MASTOPLASTICA ADDITIVA E LA PRIMA VISITA


Un momento particolarmente importante per chi decide di sottoporsi a un intervento di mastoplastica additiva è la prima visita con il chirurgo. Non si tratta infatti solo di una visita di controllo per stabilire l’idoneità fisica della paziente all’operazione, ma è soprattutto un incontro conoscitivo per entrambi.

Da una parte il chirurgo ha modo di comprendere i motivi che l’hanno portata a compiere la scelta di cambiare seno e dall’altra la paziente di esporre i dubbi e le attese rispetto alla mastoplastica. Si tratta di un momento importante della visita che permetterà al paziente di costruire un rapporto di fiducia col medico e sentirsi assolutamente sicuro nelle mani del chirurgo scelto.

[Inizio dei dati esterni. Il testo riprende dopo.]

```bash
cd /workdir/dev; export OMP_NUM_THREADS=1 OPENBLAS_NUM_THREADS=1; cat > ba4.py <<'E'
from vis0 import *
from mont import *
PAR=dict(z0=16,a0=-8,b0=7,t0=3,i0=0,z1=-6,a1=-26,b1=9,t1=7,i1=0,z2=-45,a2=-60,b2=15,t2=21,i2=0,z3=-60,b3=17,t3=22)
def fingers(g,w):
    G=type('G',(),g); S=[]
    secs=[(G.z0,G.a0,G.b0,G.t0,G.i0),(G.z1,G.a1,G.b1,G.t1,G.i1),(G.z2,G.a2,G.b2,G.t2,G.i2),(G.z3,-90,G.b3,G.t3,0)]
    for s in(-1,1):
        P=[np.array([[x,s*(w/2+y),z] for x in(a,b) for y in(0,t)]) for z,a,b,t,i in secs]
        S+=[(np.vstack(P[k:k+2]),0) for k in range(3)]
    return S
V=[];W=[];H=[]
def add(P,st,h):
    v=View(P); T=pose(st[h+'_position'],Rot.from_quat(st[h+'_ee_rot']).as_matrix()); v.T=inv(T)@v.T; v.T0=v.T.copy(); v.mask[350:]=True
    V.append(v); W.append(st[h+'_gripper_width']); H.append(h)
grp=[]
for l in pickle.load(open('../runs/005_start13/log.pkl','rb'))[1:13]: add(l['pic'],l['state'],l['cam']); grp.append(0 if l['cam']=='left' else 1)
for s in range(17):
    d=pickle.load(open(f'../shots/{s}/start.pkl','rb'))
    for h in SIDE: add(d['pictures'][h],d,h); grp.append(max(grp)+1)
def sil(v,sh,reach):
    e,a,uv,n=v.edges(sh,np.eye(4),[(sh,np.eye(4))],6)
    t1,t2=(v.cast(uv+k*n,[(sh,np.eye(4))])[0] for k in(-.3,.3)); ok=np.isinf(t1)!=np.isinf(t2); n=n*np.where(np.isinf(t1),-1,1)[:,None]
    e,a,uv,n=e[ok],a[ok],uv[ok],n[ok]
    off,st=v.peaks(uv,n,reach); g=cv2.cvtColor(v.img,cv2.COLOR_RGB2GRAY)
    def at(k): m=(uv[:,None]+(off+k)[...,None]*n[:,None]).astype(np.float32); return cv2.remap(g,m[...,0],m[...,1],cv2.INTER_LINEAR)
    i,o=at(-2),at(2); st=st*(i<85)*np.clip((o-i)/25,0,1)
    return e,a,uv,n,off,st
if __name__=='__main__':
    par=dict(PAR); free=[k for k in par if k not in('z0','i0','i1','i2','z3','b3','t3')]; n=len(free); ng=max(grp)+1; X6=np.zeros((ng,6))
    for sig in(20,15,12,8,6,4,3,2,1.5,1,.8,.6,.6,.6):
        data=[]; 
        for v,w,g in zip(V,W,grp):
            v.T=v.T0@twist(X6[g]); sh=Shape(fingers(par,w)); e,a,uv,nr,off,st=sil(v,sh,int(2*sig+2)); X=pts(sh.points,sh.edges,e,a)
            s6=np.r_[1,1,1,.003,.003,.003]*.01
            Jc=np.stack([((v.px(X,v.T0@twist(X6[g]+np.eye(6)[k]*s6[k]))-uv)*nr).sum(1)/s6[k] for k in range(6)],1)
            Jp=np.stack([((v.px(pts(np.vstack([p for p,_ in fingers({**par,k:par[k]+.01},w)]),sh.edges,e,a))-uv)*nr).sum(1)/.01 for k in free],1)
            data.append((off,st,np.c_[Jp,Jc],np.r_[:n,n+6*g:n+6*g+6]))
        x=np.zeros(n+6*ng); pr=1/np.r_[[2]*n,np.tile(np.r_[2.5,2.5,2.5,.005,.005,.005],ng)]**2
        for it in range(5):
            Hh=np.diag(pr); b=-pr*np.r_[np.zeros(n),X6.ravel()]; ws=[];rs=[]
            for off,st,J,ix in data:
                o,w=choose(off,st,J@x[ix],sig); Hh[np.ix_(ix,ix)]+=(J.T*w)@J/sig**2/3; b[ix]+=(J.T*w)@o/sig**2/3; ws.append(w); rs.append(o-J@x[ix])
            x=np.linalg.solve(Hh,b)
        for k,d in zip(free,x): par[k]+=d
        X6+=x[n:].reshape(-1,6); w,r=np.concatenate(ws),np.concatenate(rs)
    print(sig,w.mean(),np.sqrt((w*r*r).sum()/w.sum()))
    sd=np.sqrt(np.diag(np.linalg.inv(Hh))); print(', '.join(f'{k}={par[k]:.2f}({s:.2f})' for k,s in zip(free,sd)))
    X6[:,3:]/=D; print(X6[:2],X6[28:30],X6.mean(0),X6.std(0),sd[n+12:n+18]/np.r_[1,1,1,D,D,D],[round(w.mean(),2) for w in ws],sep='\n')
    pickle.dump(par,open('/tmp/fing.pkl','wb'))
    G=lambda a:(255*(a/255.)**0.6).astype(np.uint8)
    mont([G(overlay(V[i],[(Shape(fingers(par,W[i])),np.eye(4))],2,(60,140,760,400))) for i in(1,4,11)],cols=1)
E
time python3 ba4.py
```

Alla fase di conoscenza, segue poi la visita più strettamente “estetica”.

Il medico esegue un’accurata anamnesi delle condizioni fisiche della paziente con particolare attenzione riservata all’inestetismo mammario. Il chirurgo dovrà infatti valutare una serie di elementi importanti del seno: la sua elasticità, il grado di ipoplasia e/o asimmetria mammaria ed eseguirà inoltre misurazioni del corpo (quali proporzioni tra spalle e fianchi).

Solo in questo modo, il medico potrà stabilire quale tipologia di tecnica chirurgica adottare e quali protesi inserire per ottenere un risultato armonico e proporzionato alla corporatura e soprattutto alle aspettative della paziente.

Per l’operazione di mastoplastica additiva si distinguono infatti diversi tipi di impianto mammario variabili per misura e forma (a goccia o tonde). Allo stesso modo sussistono diverse procedure chirurgiche per l’inserimento e l’alloggiamento della protesi quali: tecnica retroghiandolare, retromuscolare e dual plane.

Una volta stabiliti i vari aspetti, il chirurgo illustra alla paziente in che modo si procederà per la mastoplastica additiva, quali saranno i tempi operatori e di degenza, quali le medicazioni e i risultati.

Infine, in sede di visita, il medico indicherà quali esami diagnostici eseguire prima di poter procedere all’intervento. Si tratta di analisi e controlli pre-operatori di routine necessari per valutare lo stato di salute del seno e della paziente. In particolare tra gli esami troviamo l’ecografia mammaria o mammografia per escludere eventuali patologie a carico delle mammelle.